Tidak dapat dipungkiri, keberadaan orang Belanda asli di pihak Indonesia menjadi salah satu pemicu kesadaran bangsa Belanda terhadap penindasan yang telah dilakukan oleh negaranya. Disamping itu, kendati dalam tulisan ini dikatakan bahwa pemerintahan Hindia Belanda adalah pemerintahan yang dzalim, perlu juga dipahami bahwa biar bagaimanapun pemerintahan Hindia Belanda tetaplah sebuah pemerintahan yang berdaulat. Lebih tepatnya, berdaulat diatas kedaulatan negara lain. Penulis perlu menekankan hal ini karena di era sekarang, pemahaman mengenai masa pemerintahan Hindia Belanda sudah mulai tereduksi menjadi sekadar narasi Penjajahan Belanda atas Indonesia.

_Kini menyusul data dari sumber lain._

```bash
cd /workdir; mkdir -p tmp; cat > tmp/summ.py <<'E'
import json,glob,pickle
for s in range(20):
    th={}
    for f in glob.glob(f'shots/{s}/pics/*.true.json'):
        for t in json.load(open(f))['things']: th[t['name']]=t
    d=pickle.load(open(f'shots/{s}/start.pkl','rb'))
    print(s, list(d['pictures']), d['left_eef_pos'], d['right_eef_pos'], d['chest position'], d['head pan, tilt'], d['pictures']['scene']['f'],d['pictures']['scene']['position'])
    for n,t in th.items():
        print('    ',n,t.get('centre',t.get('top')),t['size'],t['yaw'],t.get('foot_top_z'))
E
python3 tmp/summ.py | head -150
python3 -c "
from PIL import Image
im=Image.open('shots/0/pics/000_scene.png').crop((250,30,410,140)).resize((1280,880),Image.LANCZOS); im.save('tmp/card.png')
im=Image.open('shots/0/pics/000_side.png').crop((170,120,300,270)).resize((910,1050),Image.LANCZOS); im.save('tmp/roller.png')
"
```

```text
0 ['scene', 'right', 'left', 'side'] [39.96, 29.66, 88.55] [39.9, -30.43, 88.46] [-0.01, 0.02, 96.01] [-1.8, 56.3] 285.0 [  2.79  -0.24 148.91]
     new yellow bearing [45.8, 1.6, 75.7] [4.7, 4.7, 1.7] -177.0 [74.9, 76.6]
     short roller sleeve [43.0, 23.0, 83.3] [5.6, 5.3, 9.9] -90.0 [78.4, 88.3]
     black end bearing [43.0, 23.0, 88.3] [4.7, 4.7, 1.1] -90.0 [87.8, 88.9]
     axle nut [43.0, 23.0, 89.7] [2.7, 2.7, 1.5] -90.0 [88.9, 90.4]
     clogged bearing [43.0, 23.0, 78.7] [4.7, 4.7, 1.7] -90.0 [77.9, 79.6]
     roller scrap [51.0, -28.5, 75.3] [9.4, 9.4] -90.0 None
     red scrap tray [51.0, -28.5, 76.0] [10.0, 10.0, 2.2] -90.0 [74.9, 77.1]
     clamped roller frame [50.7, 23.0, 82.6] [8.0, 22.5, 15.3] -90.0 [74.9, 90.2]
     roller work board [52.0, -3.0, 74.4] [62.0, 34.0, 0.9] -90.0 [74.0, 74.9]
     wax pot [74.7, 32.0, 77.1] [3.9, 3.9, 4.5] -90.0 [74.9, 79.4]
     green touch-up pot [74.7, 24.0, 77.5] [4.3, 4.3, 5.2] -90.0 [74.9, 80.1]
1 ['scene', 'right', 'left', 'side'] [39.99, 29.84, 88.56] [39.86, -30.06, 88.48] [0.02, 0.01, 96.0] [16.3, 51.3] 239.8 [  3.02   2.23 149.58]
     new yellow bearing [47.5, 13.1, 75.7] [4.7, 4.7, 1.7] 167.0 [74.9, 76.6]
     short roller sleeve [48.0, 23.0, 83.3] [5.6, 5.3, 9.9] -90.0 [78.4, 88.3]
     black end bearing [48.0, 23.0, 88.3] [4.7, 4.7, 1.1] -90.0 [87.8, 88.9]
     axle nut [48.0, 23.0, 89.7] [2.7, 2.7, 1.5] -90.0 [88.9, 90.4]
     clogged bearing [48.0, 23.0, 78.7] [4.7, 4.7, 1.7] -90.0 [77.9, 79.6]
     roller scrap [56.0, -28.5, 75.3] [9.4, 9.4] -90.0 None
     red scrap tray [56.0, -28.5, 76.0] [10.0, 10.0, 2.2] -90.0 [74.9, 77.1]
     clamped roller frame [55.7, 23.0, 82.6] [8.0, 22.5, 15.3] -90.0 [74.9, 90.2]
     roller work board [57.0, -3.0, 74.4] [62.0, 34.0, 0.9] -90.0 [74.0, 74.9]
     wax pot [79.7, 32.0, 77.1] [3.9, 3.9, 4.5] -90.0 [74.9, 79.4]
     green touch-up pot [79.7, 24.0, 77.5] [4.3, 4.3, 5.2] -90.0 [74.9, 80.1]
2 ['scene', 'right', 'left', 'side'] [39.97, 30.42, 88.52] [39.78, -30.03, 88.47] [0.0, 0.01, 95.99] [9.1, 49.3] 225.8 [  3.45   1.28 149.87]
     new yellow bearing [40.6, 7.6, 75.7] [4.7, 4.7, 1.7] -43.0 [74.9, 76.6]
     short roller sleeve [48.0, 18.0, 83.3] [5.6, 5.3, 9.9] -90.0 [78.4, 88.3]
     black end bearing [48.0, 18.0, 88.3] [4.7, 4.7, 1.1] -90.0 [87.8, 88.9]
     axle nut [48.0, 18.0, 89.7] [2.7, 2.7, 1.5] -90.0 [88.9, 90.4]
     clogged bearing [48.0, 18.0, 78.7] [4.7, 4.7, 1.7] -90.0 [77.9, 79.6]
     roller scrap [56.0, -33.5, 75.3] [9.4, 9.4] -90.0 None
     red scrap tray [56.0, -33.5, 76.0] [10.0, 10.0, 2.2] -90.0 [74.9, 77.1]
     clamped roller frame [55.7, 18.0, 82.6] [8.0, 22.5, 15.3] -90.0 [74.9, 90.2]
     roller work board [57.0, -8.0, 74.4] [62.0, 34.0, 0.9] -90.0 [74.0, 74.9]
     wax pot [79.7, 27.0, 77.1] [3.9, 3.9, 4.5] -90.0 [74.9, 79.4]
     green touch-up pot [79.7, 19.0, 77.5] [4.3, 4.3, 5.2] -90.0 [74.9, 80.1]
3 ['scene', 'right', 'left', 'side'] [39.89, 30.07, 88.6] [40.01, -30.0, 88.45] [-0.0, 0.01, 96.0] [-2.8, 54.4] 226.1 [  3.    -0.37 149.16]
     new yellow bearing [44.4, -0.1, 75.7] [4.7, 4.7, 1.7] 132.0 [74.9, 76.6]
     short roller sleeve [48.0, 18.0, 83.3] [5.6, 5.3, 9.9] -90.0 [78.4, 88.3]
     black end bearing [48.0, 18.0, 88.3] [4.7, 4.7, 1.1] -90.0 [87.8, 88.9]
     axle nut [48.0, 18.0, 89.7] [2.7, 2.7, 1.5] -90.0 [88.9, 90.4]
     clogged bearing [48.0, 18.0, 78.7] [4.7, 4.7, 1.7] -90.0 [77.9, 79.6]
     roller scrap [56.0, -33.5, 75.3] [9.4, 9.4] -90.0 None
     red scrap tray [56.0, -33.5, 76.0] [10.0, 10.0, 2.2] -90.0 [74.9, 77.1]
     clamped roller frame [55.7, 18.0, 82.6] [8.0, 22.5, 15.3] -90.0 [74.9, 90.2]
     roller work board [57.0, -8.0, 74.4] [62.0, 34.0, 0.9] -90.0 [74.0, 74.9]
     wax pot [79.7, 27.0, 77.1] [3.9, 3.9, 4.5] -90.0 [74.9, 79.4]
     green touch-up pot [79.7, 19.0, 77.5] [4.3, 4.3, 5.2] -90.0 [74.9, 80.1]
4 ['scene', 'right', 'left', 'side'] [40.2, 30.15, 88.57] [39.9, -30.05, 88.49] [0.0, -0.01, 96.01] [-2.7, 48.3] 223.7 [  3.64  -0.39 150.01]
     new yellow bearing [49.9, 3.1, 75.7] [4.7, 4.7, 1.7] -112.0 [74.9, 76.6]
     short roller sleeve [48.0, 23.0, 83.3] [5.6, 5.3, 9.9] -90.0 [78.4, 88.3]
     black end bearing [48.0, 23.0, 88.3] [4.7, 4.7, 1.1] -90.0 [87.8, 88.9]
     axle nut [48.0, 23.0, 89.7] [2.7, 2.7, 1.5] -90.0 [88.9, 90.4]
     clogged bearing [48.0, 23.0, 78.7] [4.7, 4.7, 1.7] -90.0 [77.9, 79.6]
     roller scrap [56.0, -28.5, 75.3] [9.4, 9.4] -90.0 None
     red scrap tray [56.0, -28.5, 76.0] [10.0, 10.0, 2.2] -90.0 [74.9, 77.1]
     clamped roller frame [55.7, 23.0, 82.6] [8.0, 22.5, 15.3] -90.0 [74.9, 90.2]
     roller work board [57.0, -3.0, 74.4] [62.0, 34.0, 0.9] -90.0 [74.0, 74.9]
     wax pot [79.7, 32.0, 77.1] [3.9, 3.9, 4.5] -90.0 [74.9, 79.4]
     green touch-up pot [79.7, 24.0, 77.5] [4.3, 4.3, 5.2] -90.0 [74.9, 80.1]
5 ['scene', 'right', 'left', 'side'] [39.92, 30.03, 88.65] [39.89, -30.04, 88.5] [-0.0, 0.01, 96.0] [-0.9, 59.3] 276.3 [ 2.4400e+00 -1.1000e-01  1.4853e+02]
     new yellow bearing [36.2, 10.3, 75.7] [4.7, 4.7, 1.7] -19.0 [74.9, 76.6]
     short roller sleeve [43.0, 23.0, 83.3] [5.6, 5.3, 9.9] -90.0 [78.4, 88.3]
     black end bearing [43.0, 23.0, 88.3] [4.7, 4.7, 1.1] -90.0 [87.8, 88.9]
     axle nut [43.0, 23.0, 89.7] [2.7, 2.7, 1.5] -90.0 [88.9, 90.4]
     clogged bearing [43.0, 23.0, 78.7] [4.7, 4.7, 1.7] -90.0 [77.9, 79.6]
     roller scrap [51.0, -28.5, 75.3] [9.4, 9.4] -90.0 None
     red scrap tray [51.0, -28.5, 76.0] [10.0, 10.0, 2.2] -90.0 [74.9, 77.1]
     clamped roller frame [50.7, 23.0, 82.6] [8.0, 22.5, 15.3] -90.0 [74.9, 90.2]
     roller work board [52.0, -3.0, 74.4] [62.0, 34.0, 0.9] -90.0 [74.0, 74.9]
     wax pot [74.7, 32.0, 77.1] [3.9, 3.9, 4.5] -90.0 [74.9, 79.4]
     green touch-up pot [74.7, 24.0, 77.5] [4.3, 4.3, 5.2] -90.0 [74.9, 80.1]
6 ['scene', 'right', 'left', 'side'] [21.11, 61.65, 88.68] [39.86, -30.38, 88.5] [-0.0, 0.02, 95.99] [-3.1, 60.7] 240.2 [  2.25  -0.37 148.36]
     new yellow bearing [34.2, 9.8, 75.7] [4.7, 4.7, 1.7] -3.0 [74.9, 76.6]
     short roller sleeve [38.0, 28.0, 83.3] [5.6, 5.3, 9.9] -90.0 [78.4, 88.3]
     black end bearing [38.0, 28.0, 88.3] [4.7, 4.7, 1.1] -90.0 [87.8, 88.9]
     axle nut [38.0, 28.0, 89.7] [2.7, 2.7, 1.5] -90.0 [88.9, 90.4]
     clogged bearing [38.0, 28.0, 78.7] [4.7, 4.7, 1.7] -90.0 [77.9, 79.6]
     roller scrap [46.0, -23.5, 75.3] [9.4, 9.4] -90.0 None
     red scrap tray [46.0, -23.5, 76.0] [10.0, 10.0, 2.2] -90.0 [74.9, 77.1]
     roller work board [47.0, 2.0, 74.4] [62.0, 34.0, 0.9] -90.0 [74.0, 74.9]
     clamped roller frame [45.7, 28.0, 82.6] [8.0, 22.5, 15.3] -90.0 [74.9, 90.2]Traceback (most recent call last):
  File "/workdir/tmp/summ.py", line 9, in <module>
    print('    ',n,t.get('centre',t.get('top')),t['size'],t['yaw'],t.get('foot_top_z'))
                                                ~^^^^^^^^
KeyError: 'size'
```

Memang benar bahwa Indonesia dijajah oleh Belanda, namun penjajahan yang dimaksud tidak terjadi seperti penjajahan yang dilakukan oleh sebuah bangsa barbar yang melancarkan invasi dengan kekuatan senjata dan serta merta memperbudak orang - orang di daerah jajahannya. Sebagaimana kita ketahui, bangsa Eropa, termasuk Belanda masuk ke Indonesia melalui jalur perdagangan. Penjajahan yang dilakukan Belanda adalah penjajahan melalui sistem yang kemudian memberikan legitimasi kepada Belanda untuk bertindak sewenang - wenang kepada bangsa Indonesia. Jadi, dua hal ini harus dipahami bersama - sama, yaitu Sistem dan Penindasan. Tidak boleh dipahami hanya sistemnya saja, ataupun hanya penindasannya saja.
Sebagaimana kita ketahui, dalam setiap sistem, pasti terdapat celah untuk menyimpangi sistem tersebut. Dalam sebuah sistem yang baik, selalu saja ada celah untuk keburukan. Sebaliknya, dalam sebuah sistem yang buruk, pasti selalu saja ada celah untuk kebaikan. Situasi semacam ini pulalah yang terjadi dalam sistem yang diterapkan pada masa pemerintahan Hindia Belanda. Secara umum, seperti yang sudah dikatakan di awal, pemerintahan Hindia Belanda adalah pemerintahan dengan sistem yang dzalim. Namun, di tengah kedzaliman itu, terdapat beberapa tokoh bangsa yang tetap berpikiran terbuka dan mampu memanfaatkan celah yang terdapat dalam sistem tersebut.